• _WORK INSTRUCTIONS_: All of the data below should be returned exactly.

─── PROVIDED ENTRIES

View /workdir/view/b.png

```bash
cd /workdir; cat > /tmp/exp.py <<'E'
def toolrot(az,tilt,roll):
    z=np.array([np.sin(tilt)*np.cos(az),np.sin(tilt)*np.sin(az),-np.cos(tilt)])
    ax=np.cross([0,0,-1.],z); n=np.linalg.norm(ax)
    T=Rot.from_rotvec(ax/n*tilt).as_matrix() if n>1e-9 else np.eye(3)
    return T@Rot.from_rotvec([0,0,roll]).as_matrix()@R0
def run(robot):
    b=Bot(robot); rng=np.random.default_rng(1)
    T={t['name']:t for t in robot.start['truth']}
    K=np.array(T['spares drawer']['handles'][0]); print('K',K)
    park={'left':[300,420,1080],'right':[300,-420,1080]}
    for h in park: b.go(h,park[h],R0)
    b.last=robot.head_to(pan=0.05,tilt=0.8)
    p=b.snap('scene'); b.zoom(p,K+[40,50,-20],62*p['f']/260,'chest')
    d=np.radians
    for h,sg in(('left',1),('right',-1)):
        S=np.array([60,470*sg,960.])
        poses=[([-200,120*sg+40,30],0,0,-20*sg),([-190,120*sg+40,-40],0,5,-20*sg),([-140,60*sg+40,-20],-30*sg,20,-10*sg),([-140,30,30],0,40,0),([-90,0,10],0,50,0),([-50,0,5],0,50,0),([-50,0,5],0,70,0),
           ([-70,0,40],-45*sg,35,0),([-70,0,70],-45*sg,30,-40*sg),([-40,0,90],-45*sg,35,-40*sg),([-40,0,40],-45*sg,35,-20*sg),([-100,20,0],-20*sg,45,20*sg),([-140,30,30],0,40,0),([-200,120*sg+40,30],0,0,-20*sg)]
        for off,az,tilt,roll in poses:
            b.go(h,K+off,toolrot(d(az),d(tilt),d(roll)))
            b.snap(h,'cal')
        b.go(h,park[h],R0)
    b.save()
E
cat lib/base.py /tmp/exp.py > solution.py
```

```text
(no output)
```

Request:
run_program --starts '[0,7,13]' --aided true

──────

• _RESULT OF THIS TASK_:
View /workdir/view/b.png

```bash
cd /workdir; cat > /tmp/exp.py <<'E'
def toolrot(az,tilt,roll):
    z=np.array([np.sin(tilt)*np.cos(az),np.sin(tilt)*np.sin(az),-np.cos(tilt)])
    ax=np.cross([0,0,-1.],z); n=np.linalg.norm(ax)
    T=Rot.from_rotvec(ax/n*tilt).as_matrix() if n>1e-9 else np.eye(3)
    return T@Rot.from_rotvec([0,0,roll]).as_matrix()@R0
def run(robot):
    b=Bot(robot); rng=np.random.default_rng(1)
    T={t['name']:t for t in robot.start['truth']}
    K=np.array(T['spares drawer']['handles'][0]); print('K',K)
    park={'left':[300,420,1080],'right':[300,-420,1080]}
    for h in park: b.go(h,park[h],R0)
    b.last=robot.head_to(pan=0.05,tilt=0.8)
    p=b.snap('scene'); b.zoom(p,K+[40,50,-20],62*p['f']/260,'chest')
    d=np.radians
    for h,sg in(('left',1),('right',-1)):
        S=np.array([60,470*sg,960.])
        poses=[([-200,120*sg+40,30],0,0,-20*sg),([-190,120*sg+40,-40],0,5,-20*sg),([-140,60*sg+40,-20],-30*sg,20,-10*sg),([-140,30,30],0,40,0),([-90,0,10],0,50,0),([-50,0,5],0,50,0),([-50,0,5],0,70,0),
           ([-70,0,40],-45*sg,35,0),([-70,0,70],-45*sg,30,-40*sg),([-40,0,90],-45*sg,35,-40*sg),([-40,0,40],-45*sg,35,-20*sg),([-100,20,0],-20*sg,45,20*sg),([-140,30,30],0,40,0),([-200,120*sg+40,30],0,0,-20*sg)]
        for off,az,tilt,roll in poses:
            b.go(h,K+off,toolrot(d(az),d(tilt),d(roll)))
            b.snap(h,'cal')
        b.go(h,park[h],R0)
    b.save()
E
cat lib/base.py /tmp/exp.py > solution.py
```

```text
(no output)
```

Request:
run_program --starts '[0,7,13]' --aided true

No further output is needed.